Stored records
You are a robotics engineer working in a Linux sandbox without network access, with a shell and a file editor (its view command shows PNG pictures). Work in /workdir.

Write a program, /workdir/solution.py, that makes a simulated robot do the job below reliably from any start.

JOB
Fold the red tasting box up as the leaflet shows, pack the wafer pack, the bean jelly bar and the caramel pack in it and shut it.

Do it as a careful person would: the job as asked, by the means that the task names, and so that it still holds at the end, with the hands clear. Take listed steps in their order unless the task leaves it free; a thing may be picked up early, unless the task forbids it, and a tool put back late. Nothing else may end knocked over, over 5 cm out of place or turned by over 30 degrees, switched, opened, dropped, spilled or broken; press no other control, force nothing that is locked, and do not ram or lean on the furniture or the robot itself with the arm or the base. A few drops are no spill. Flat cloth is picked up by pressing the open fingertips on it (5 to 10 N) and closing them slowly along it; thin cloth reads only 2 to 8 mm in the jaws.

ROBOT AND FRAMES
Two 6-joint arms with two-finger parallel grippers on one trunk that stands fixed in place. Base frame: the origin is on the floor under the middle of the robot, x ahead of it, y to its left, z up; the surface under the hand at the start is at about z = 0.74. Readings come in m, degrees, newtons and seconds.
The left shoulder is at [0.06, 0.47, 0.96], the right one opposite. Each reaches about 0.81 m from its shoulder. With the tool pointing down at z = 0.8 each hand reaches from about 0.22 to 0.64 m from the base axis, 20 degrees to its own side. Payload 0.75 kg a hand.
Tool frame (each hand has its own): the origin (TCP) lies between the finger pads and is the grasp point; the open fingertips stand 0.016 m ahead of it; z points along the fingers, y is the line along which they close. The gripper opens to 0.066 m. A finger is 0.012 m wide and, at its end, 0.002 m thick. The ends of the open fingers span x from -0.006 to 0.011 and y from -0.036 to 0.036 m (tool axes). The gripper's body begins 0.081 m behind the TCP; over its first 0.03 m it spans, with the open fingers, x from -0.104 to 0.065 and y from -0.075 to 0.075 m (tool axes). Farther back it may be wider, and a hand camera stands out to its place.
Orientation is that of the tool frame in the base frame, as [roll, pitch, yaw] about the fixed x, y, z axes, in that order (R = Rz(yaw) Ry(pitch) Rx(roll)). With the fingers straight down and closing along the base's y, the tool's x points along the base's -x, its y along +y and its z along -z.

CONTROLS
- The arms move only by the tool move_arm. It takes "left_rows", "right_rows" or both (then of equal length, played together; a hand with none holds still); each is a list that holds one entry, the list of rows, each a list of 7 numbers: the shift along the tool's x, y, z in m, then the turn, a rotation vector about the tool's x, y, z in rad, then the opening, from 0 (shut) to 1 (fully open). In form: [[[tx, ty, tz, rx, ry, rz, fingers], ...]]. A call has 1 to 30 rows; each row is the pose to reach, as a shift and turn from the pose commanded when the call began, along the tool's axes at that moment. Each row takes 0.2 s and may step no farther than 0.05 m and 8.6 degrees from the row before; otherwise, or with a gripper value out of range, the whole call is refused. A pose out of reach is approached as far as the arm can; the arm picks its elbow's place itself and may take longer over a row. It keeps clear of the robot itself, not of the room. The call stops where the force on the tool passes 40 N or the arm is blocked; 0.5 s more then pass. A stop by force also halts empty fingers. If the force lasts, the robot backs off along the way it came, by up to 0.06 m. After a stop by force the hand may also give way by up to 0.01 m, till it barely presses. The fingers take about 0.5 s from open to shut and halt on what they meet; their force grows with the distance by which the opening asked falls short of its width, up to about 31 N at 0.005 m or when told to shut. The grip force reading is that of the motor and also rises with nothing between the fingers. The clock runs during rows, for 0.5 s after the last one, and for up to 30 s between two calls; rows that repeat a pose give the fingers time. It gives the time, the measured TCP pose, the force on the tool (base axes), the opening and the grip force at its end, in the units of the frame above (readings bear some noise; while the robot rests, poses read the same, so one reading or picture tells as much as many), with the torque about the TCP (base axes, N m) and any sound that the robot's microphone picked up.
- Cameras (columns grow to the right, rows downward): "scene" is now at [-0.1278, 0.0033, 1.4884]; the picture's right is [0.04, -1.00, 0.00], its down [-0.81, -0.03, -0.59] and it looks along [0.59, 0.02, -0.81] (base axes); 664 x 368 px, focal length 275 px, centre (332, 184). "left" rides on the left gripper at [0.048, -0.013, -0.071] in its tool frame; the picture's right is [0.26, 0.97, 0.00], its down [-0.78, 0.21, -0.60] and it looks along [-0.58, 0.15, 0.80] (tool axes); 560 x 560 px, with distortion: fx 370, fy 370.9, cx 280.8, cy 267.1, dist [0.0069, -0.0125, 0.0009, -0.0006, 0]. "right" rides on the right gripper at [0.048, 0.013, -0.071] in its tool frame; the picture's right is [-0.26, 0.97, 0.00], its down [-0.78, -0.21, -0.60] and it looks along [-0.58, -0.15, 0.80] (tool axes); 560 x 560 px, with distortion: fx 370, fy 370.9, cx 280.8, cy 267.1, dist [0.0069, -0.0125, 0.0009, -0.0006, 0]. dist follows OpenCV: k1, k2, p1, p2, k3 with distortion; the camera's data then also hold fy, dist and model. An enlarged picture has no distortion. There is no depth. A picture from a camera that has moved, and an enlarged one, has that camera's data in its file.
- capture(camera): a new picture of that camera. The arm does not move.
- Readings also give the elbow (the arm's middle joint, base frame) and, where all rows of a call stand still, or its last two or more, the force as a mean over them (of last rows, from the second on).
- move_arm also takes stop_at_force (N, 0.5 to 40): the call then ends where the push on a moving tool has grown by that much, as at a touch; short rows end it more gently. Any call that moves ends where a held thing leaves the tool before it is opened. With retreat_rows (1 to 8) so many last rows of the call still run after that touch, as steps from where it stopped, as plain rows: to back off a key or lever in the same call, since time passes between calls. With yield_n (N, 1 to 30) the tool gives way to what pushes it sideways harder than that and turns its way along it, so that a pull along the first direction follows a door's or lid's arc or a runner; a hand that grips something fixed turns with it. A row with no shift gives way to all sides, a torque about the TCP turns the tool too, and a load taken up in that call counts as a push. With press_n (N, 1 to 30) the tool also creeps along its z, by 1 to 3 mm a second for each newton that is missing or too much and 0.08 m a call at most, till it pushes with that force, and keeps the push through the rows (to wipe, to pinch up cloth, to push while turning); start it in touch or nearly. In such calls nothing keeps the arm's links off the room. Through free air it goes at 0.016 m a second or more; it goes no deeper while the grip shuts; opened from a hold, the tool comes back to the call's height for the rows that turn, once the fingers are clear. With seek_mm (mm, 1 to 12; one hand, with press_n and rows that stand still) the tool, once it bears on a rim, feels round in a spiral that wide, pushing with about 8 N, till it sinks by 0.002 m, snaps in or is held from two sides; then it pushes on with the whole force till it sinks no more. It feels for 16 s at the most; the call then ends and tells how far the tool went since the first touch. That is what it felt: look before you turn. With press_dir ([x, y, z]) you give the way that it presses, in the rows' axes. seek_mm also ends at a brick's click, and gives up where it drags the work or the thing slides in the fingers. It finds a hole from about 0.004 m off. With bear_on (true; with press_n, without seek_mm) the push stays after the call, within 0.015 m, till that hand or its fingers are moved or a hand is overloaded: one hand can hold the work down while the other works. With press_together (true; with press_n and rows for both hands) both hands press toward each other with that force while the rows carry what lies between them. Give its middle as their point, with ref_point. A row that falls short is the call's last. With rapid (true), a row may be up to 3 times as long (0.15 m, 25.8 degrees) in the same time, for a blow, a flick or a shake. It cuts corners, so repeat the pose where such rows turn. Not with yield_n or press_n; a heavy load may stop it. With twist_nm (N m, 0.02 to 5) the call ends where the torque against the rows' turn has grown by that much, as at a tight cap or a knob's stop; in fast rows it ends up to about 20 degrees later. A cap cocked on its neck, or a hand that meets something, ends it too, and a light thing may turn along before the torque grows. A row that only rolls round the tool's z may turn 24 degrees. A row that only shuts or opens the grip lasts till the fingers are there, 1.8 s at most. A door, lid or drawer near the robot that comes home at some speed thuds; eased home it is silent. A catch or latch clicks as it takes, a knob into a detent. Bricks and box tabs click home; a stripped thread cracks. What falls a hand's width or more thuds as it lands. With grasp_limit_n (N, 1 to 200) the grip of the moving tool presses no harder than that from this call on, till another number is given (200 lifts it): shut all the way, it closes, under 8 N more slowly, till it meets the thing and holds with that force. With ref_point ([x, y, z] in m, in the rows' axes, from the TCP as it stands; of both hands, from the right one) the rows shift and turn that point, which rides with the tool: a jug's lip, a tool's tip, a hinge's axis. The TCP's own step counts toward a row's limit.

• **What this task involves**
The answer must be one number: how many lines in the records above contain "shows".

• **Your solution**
2